The Frankenstein game did a pretty good job of keeping you up to speed with what was going on, but if you hadn't read Stoker's book or seen Coppola's movie you'd probably walk away thinking it was about an acrobat who seeks advice from an immobile man while fighting spiders and zombies (yep) with his trademark sword. Basically, it FEELS like something that was rushed out to meet the theatrical release date, where it should be setting a high bar for such things given that they had almost another year to deliver. Hit detection, control, etc are all fine (my missed jumps were due to my own lack of skill, not their sloppiness), but I'll take some slippery controls if it meant they were hampering an otherwise exciting and novel game. Great music though, I'll give it that much.
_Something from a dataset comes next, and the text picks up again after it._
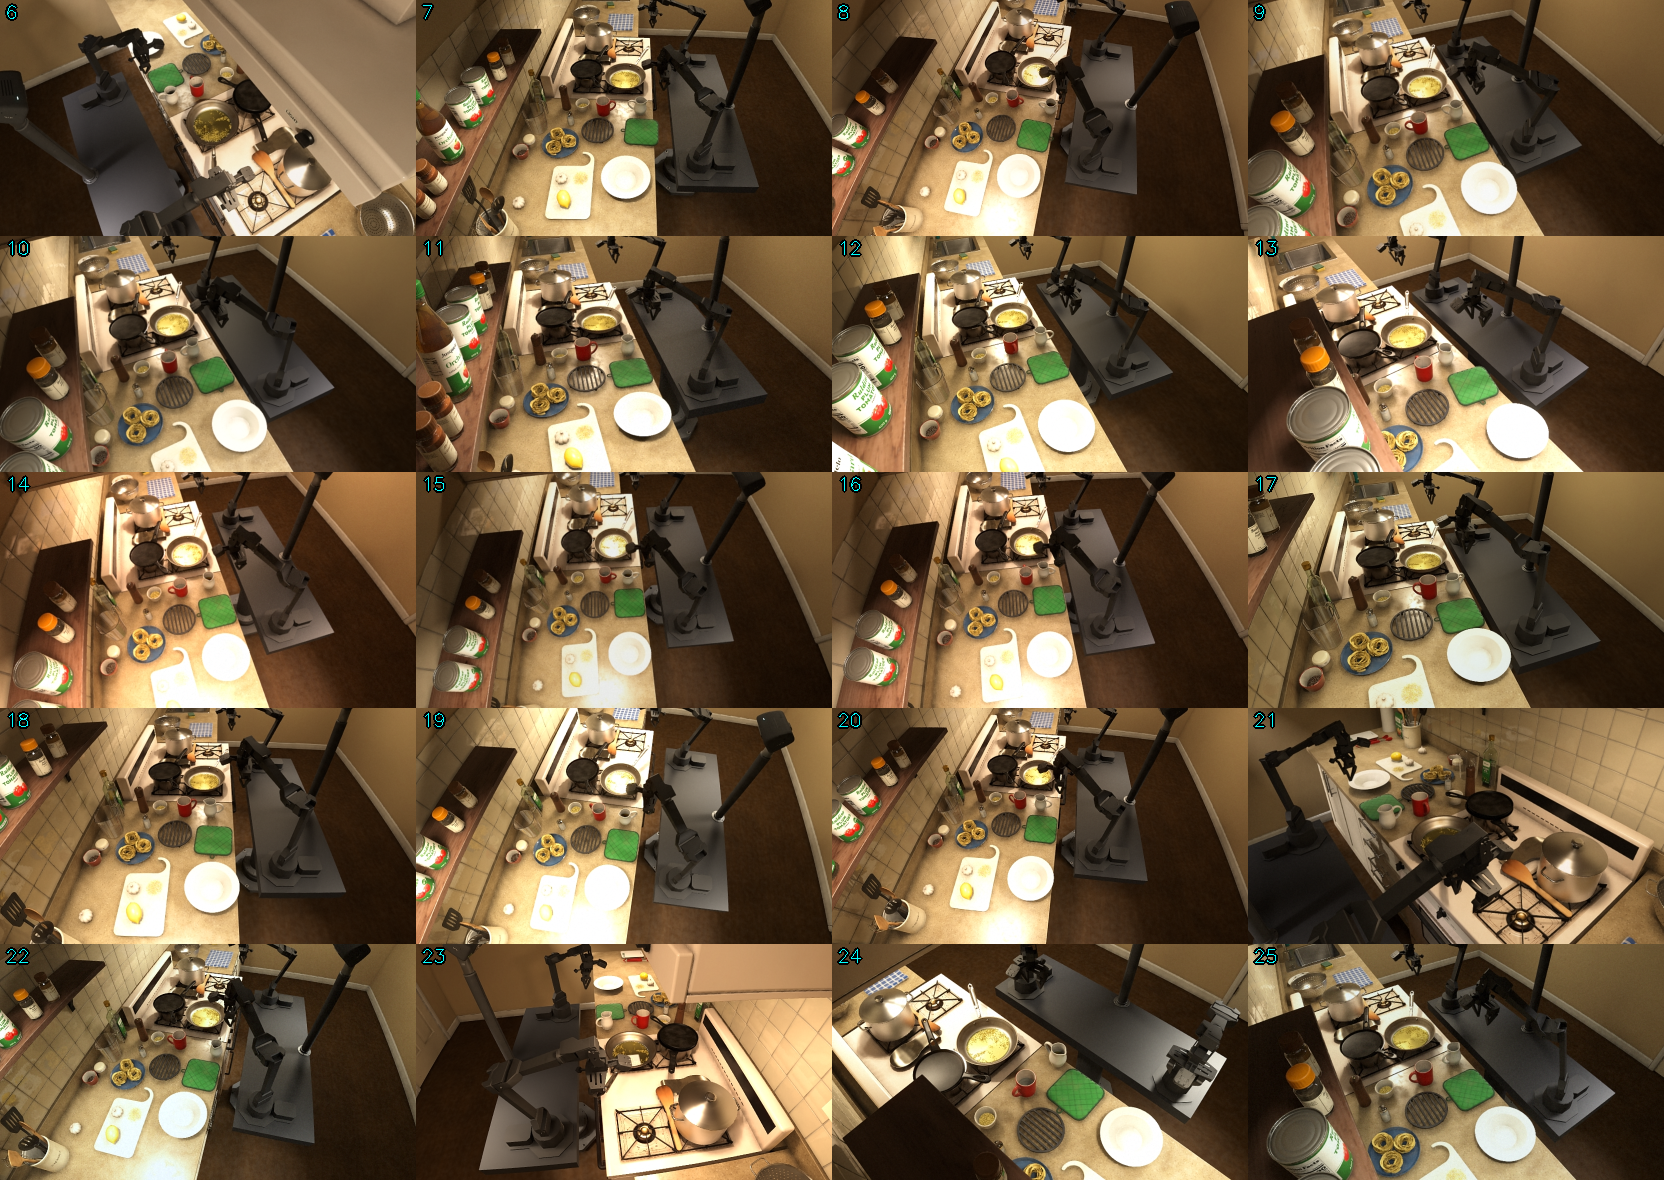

Maybe one of the other versions is better, or maybe this is sadly the best of the lot. It seems the Sega CD one is certainly LONGER; 20 minutes seems more in line with an NES game than the 16-bit era usually offered.  Then again, the game is kind of tedious as it is so I doubt extending its runtime with another level or two would make the experience any more satisfying.  While it's more polished overall I am stunned that it's "not as good as" the (not-great) Frankenstein game, however, and since Coppola's movie plays up the tragic romance aspect I can't help but wonder why they didn't just make Dracula the protagonist.  Especially when the game came along so long after the movie - everyone hated Reeves!  Why surround a game on the least-loved character?  Who wouldn't want to see what Gary Oldman's butt-hair looked like in 16-bit graphics?  This one was just a big missed opportunity.

*I know I said that would be the next one, but I guess it's relatively long for such things, and tough - two things that are keeping me at bay given my baby-mandated lack of time to play these things. So I'll try to get to it next, but don't be surprised if it's a ways off, especially when -

** I recently found that a game based on that 2004 piece of shit exists. I may have to make that my next one.